The police shooting of Daunte Wright in Minnesota has caused protests

Police in riot gear stormed a rally on Sunday, removing hundreds of protesters by truck. A car bomb had exploded at an Iraqi police recruiting center at Kisak, west of Baghdad.

The man killed by police has been identified by family and Minnesota Gov. Tim Walz as Daunte Wright, 20.

Duante Wright, who was shot dead by police in Brooklyn Center during a traffic stop on SundayThanks to Wright Family

The state has mobilized the National Guard after crowds gathered in front of the Brooklyn Police Department on Sunday night and ordered an evening walk until Monday morning.

Rocks and other objects have been thrown at the Brooklyn Center’s police station building and there are reports of shots being fired in the vicinity of the police department, John Harrington, commissioner of the Minnesota Department of Public Safety, told a news conference. The unrest took place after police heard reports of a crowd of between 100 and 200 people marching to the police department.

Officers fired rubber bullets and tear gas, KARE, a subsidiary of NBC News, reported.

Police said in a statement that the front door of the Brooklyn Park Police Department, about 5 miles from the Brooklyn Center, was hit by a gunfire. The Brooklyn Park police officers were not involved in the shooting, but helped police in the Brooklyn Center with the ‘civil unrest’ that took place, the department said.

According to Harrington, 20 businesses were broken into at a nearby shopping center. The curfew was set in the suburb of Minneapolis, “so we can continue to keep our community safe,” Mayor Mike Elliott said in a statement on Twitter.
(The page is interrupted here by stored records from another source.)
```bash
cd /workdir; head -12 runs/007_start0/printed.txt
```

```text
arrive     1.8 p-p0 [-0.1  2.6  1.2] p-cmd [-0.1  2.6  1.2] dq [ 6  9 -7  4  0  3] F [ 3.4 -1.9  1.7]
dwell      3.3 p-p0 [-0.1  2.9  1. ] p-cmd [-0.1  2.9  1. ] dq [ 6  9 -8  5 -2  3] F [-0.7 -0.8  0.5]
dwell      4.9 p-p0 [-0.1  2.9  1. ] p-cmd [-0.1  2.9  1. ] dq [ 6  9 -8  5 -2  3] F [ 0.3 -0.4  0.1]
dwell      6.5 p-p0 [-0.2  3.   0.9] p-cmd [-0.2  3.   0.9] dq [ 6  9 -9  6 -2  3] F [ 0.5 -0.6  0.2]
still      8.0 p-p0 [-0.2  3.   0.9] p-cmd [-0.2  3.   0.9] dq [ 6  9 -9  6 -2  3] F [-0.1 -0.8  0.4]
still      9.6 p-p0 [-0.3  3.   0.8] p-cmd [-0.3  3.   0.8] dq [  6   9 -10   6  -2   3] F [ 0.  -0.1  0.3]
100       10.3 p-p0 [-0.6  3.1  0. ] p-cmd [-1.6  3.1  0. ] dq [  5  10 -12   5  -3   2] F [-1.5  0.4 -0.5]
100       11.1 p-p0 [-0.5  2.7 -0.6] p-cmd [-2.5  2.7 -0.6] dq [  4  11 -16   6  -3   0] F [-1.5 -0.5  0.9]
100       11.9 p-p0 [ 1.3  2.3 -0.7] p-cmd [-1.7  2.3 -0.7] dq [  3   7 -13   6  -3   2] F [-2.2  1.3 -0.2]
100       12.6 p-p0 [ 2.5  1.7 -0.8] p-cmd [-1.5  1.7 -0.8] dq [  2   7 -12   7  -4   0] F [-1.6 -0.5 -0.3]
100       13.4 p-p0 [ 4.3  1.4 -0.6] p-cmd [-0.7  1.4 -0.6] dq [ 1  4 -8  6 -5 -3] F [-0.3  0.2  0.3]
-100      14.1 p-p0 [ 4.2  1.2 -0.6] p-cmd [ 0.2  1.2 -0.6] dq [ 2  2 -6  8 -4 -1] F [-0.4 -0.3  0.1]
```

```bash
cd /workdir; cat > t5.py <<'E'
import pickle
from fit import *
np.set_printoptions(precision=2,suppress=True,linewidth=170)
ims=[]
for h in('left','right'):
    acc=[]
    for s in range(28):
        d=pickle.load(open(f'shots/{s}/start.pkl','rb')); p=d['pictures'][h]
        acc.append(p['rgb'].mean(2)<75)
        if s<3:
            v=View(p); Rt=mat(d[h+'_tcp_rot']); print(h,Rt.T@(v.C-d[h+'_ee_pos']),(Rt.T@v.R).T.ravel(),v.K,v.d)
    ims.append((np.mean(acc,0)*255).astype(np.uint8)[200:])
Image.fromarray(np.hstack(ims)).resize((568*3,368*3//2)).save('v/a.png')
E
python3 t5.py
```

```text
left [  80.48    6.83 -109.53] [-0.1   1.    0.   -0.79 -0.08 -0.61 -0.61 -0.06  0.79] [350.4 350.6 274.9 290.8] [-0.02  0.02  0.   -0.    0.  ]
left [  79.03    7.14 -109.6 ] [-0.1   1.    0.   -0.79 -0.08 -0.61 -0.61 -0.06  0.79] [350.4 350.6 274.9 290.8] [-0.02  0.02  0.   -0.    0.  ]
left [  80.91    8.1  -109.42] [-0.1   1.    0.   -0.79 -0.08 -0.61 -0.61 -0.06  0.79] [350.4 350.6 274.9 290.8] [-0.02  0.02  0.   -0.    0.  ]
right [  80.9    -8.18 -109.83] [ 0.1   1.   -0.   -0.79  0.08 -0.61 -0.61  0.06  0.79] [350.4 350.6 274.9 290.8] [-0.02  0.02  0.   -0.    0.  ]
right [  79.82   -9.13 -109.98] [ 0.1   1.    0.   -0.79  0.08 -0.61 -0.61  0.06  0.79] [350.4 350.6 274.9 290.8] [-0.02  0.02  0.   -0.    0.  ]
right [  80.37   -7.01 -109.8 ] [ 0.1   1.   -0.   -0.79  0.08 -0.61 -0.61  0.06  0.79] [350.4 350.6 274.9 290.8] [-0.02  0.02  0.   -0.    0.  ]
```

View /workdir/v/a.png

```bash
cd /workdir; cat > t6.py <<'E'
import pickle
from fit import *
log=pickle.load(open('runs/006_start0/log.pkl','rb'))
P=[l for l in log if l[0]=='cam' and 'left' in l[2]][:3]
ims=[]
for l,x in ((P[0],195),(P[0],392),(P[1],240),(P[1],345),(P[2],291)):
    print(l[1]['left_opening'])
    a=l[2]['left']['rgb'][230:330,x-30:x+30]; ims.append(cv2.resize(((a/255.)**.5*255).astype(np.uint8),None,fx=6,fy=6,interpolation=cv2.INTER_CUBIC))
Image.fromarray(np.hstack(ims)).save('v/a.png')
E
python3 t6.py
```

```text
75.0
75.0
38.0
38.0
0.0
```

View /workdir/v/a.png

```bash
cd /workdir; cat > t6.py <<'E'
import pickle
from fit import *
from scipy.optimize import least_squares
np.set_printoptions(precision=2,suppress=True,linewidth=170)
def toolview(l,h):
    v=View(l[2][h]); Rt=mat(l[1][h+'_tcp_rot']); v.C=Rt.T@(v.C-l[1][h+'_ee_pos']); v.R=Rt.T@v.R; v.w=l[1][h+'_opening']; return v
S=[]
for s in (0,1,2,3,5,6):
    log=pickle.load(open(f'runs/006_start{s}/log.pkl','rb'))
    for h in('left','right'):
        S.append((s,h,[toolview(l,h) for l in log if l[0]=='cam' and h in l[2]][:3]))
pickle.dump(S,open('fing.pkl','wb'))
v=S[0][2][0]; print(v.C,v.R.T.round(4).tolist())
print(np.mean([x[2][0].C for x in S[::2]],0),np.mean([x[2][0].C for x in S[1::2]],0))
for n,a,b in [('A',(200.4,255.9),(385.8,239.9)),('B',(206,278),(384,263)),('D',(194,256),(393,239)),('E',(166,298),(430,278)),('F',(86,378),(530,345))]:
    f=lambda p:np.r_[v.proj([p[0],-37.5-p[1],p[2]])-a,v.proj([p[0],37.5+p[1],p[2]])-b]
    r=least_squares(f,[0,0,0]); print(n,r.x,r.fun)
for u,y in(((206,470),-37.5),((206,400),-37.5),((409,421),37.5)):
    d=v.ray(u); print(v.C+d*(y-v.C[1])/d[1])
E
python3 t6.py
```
“Gwen and I are praying for Daunte Wright’s family as our state mourns the mourning of a black man taken by law enforcement,” Walz said on Twitter Sunday night. He also said he was watching the unrest in the Brooklyn center.

Wright’s mother, Katie Wright, told reporters at the scene that she received a call from her son on Sunday afternoon to tell her that police had pulled him down because he was hanging air fresheners on his rearview mirror, illegally in Minnesota. She said she told him to put the police officers on the phone so they could give the car insurance details.

She then heard police telling her son to get out of the vehicle, according to the video shot by KARE.

“I heard police officers say, ‘Daunte, do not run,'” she said in tears. The call ends, and she dials his number again, and his girlfriend answers and says he was shot.

“A minute later I called and his girlfriend, who was the passenger in the car, answered and said he had been shot,” she said.

Brooklyn Center police said in a statement that officers pulled over a man due to a traffic violation shortly before 2 p.m. and found he had an outstanding arrest warrant. When police tried to arrest him, he got back into the car. One of the officers, who was not identified, shot at the man. The car drove several blocks before hitting another vehicle. The man died on the scene.

After the shooting, a crowd of about 100 “highly incensed” people gathered, Harrington said.

The Minnesota branch of the American Civil Liberties Union called for a statement for an “immediate, transparent and independent investigation by an outside agency,” and for the speedy release of any camera footage.

It also said it was “deeply concerned that the police here apparently used dangling air fresheners as an excuse to stop a prank, something the police do all too often to target black people.”

Kurt Chirbas and Colin Sheeley contributed.